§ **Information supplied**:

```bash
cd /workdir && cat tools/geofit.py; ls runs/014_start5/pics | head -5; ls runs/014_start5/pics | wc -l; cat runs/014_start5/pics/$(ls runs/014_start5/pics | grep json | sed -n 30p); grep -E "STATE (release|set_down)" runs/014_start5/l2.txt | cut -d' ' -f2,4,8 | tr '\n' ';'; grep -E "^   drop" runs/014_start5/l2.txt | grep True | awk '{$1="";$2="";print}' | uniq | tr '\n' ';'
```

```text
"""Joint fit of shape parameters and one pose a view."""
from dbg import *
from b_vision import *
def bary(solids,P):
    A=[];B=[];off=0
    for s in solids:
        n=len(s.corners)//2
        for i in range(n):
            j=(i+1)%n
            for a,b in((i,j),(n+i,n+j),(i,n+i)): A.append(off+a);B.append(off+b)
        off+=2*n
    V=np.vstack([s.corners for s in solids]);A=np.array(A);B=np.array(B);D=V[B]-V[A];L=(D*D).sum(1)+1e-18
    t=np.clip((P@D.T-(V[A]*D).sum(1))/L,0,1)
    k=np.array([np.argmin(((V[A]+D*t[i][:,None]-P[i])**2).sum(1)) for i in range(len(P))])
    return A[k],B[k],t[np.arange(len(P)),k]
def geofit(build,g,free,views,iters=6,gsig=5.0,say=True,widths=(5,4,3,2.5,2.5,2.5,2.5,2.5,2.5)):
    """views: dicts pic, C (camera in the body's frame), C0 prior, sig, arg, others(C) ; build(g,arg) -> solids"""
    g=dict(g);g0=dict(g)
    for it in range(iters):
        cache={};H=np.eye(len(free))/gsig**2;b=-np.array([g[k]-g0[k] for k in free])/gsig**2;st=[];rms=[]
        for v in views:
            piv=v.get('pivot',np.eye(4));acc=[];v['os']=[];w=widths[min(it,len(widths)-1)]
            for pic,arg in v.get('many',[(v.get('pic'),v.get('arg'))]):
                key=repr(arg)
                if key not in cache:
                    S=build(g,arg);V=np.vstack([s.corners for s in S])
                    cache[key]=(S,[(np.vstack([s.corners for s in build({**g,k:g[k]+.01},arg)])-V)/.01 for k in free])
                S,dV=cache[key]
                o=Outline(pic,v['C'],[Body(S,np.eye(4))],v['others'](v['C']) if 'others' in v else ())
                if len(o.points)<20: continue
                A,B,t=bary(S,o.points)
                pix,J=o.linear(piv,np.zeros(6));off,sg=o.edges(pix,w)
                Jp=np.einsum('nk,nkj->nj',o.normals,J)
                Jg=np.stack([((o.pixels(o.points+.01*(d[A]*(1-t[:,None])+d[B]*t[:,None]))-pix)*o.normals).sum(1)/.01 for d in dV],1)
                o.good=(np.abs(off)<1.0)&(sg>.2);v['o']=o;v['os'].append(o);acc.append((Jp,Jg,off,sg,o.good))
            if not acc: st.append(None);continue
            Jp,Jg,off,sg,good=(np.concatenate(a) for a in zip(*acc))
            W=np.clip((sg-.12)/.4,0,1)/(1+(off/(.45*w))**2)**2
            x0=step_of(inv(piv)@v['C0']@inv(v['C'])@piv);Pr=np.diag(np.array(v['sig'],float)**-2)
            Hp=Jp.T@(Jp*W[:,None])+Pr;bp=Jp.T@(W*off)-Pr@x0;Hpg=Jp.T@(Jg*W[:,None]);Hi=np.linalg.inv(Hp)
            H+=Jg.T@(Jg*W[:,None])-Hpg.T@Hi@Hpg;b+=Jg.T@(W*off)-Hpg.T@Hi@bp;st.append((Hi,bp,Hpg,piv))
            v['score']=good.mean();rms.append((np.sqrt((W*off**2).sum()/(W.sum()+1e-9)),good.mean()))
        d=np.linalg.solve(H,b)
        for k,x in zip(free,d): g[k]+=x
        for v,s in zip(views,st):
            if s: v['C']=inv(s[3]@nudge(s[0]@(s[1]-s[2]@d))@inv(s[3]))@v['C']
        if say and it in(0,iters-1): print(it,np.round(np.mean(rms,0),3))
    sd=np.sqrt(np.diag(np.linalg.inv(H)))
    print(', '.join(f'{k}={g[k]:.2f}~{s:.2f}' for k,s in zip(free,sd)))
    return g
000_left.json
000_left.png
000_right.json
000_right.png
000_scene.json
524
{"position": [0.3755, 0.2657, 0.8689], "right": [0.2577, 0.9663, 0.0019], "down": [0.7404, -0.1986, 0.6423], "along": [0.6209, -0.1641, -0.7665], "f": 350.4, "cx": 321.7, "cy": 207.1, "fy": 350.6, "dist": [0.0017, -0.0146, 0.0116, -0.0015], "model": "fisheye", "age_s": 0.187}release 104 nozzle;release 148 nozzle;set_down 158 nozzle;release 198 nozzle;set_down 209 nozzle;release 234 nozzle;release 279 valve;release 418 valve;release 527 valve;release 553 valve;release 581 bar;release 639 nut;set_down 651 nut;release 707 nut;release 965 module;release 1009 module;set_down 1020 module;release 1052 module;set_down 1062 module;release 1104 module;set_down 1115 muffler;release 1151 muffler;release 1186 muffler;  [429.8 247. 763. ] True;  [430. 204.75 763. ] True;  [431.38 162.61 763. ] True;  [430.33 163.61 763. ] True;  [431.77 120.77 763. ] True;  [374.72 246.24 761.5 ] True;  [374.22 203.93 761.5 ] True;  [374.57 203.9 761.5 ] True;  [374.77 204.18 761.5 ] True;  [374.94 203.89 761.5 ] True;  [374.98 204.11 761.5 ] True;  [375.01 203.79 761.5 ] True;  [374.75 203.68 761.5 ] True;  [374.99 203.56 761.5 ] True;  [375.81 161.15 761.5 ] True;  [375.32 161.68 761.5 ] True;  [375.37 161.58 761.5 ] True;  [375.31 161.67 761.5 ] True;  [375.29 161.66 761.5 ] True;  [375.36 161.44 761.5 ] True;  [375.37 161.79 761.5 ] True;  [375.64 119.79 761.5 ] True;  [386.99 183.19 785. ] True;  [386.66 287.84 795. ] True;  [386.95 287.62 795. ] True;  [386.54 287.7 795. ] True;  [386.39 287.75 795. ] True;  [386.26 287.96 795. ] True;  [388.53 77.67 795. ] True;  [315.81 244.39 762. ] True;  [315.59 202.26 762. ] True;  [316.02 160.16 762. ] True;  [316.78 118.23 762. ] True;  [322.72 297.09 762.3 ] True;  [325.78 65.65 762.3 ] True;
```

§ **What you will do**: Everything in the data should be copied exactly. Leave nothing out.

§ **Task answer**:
```bash
cd /workdir && cat tools/geofit.py; ls runs/014_start5/pics | head -5; ls runs/014_start5/pics | wc -l; cat runs/014_start5/pics/$(ls runs/014_start5/pics | grep json | sed -n 30p); grep -E "STATE (release|set_down)" runs/014_start5/l2.txt | cut -d' ' -f2,4,8 | tr '\n' ';'; grep -E "^   drop" runs/014_start5/l2.txt | grep True | awk '{$1="";$2="";print}' | uniq | tr '\n' ';'
```

```text
"""Joint fit of shape parameters and one pose a view."""
from dbg import *
from b_vision import *
def bary(solids,P):
    A=[];B=[];off=0
    for s in solids:
        n=len(s.corners)//2
        for i in range(n):
            j=(i+1)%n
            for a,b in((i,j),(n+i,n+j),(i,n+i)): A.append(off+a);B.append(off+b)
        off+=2*n
    V=np.vstack([s.corners for s in solids]);A=np.array(A);B=np.array(B);D=V[B]-V[A];L=(D*D).sum(1)+1e-18
    t=np.clip((P@D.T-(V[A]*D).sum(1))/L,0,1)
    k=np.array([np.argmin(((V[A]+D*t[i][:,None]-P[i])**2).sum(1)) for i in range(len(P))])
    return A[k],B[k],t[np.arange(len(P)),k]
def geofit(build,g,free,views,iters=6,gsig=5.0,say=True,widths=(5,4,3,2.5,2.5,2.5,2.5,2.5,2.5)):
    """views: dicts pic, C (camera in the body's frame), C0 prior, sig, arg, others(C) ; build(g,arg) -> solids"""
    g=dict(g);g0=dict(g)
    for it in range(iters):
        cache={};H=np.eye(len(free))/gsig**2;b=-np.array([g[k]-g0[k] for k in free])/gsig**2;st=[];rms=[]
        for v in views:
            piv=v.get('pivot',np.eye(4));acc=[];v['os']=[];w=widths[min(it,len(widths)-1)]
            for pic,arg in v.get('many',[(v.get('pic'),v.get('arg'))]):
                key=repr(arg)
                if key not in cache:
                    S=build(g,arg);V=np.vstack([s.corners for s in S])
                    cache[key]=(S,[(np.vstack([s.corners for s in build({**g,k:g[k]+.01},arg)])-V)/.01 for k in free])
                S,dV=cache[key]
                o=Outline(pic,v['C'],[Body(S,np.eye(4))],v['others'](v['C']) if 'others' in v else ())
                if len(o.points)<20: continue
                A,B,t=bary(S,o.points)
                pix,J=o.linear(piv,np.zeros(6));off,sg=o.edges(pix,w)
                Jp=np.einsum('nk,nkj->nj',o.normals,J)
                Jg=np.stack([((o.pixels(o.points+.01*(d[A]*(1-t[:,None])+d[B]*t[:,None]))-pix)*o.normals).sum(1)/.01 for d in dV],1)
                o.good=(np.abs(off)<1.0)&(sg>.2);v['o']=o;v['os'].append(o);acc.append((Jp,Jg,off,sg,o.good))
            if not acc: st.append(None);continue
            Jp,Jg,off,sg,good=(np.concatenate(a) for a in zip(*acc))
            W=np.clip((sg-.12)/.4,0,1)/(1+(off/(.45*w))**2)**2
            x0=step_of(inv(piv)@v['C0']@inv(v['C'])@piv);Pr=np.diag(np.array(v['sig'],float)**-2)
            Hp=Jp.T@(Jp*W[:,None])+Pr;bp=Jp.T@(W*off)-Pr@x0;Hpg=Jp.T@(Jg*W[:,None]);Hi=np.linalg.inv(Hp)
            H+=Jg.T@(Jg*W[:,None])-Hpg.T@Hi@Hpg;b+=Jg.T@(W*off)-Hpg.T@Hi@bp;st.append((Hi,bp,Hpg,piv))
            v['score']=good.mean();rms.append((np.sqrt((W*off**2).sum()/(W.sum()+1e-9)),good.mean()))
        d=np.linalg.solve(H,b)
        for k,x in zip(free,d): g[k]+=x
        for v,s in zip(views,st):
            if s: v['C']=inv(s[3]@nudge(s[0]@(s[1]-s[2]@d))@inv(s[3]))@v['C']
        if say and it in(0,iters-1): print(it,np.round(np.mean(rms,0),3))
    sd=np.sqrt(np.diag(np.linalg.inv(H)))
    print(', '.join(f'{k}={g[k]:.2f}~{s:.2f}' for k,s in zip(free,sd)))
    return g
000_left.json
000_left.png
000_right.json
000_right.png
000_scene.json
524
{"position": [0.3755, 0.2657, 0.8689], "right": [0.2577, 0.9663, 0.0019], "down": [0.7404, -0.1986, 0.6423], "along": [0.6209, -0.1641, -0.7665], "f": 350.4, "cx": 321.7, "cy": 207.1, "fy": 350.6, "dist": [0.0017, -0.0146, 0.0116, -0.0015], "model": "fisheye", "age_s": 0.187}release 104 nozzle;release 148 nozzle;set_down 158 nozzle;release 198 nozzle;set_down 209 nozzle;release 234 nozzle;release 279 valve;release 418 valve;release 527 valve;release 553 valve;release 581 bar;release 639 nut;set_down 651 nut;release 707 nut;release 965 module;release 1009 module;set_down 1020 module;release 1052 module;set_down 1062 module;release 1104 module;set_down 1115 muffler;release 1151 muffler;release 1186 muffler;  [429.8 247. 763. ] True;  [430. 204.75 763. ] True;  [431.38 162.61 763. ] True;  [430.33 163.61 763. ] True;  [431.77 120.77 763. ] True;  [374.72 246.24 761.5 ] True;  [374.22 203.93 761.5 ] True;  [374.57 203.9 761.5 ] True;  [374.77 204.18 761.5 ] True;  [374.94 203.89 761.5 ] True;  [374.98 204.11 761.5 ] True;  [375.01 203.79 761.5 ] True;  [374.75 203.68 761.5 ] True;  [374.99 203.56 761.5 ] True;  [375.81 161.15 761.5 ] True;  [375.32 161.68 761.5 ] True;  [375.37 161.58 761.5 ] True;  [375.31 161.67 761.5 ] True;  [375.29 161.66 761.5 ] True;  [375.36 161.44 761.5 ] True;  [375.37 161.79 761.5 ] True;  [375.64 119.79 761.5 ] True;  [386.99 183.19 785. ] True;  [386.66 287.84 795. ] True;  [386.95 287.62 795. ] True;  [386.54 287.7 795. ] True;  [386.39 287.75 795. ] True;  [386.26 287.96 795. ] True;  [388.53 77.67 795. ] True;  [315.81 244.39 762. ] True;  [315.59 202.26 762. ] True;  [316.02 160.16 762. ] True;  [316.78 118.23 762. ] True;  [322.72 297.09 762.3 ] True;  [325.78 65.65 762.3 ] True;
```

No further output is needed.